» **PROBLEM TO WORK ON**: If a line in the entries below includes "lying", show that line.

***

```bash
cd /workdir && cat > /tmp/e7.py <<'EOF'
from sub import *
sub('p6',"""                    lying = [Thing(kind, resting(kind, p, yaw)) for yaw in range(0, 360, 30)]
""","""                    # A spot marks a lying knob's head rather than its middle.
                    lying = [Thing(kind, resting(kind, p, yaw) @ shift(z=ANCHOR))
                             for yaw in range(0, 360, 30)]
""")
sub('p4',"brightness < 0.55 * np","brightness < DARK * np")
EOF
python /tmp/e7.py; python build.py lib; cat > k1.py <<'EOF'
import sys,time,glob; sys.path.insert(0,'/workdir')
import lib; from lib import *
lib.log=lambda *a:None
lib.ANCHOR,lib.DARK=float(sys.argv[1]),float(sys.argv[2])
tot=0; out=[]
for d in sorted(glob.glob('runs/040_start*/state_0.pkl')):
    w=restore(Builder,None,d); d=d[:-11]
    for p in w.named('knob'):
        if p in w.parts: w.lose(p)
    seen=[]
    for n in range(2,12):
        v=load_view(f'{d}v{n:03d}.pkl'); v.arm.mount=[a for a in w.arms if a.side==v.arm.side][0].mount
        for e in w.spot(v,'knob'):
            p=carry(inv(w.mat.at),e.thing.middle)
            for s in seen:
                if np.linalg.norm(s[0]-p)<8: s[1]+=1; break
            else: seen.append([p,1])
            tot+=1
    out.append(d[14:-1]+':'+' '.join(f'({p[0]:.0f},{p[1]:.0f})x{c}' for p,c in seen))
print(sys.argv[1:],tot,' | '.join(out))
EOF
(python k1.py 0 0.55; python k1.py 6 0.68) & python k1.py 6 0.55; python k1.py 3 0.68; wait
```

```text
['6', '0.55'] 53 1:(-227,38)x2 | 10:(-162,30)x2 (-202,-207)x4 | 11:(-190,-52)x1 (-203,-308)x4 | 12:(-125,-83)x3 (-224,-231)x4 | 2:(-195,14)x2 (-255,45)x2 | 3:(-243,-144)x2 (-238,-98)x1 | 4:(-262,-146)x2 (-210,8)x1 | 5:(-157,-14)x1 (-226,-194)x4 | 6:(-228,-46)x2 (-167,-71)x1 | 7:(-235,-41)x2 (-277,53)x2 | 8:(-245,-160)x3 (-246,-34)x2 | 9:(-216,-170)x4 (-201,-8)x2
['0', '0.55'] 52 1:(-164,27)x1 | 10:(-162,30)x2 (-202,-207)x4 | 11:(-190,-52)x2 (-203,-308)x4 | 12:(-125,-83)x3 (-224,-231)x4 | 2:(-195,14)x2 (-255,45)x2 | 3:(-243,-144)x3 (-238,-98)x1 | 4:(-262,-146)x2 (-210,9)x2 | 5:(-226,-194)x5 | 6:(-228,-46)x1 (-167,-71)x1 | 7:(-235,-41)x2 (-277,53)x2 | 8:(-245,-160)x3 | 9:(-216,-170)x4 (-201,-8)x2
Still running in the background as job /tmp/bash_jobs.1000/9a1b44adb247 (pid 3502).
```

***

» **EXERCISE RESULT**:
sub('p6',"""                    lying = [Thing(kind, resting(kind, p, yaw)) for yaw in range(0, 360, 30)]
""","""                    # A spot marks a lying knob's head rather than its middle.
                    lying = [Thing(kind, resting(kind, p, yaw) @ shift(z=ANCHOR))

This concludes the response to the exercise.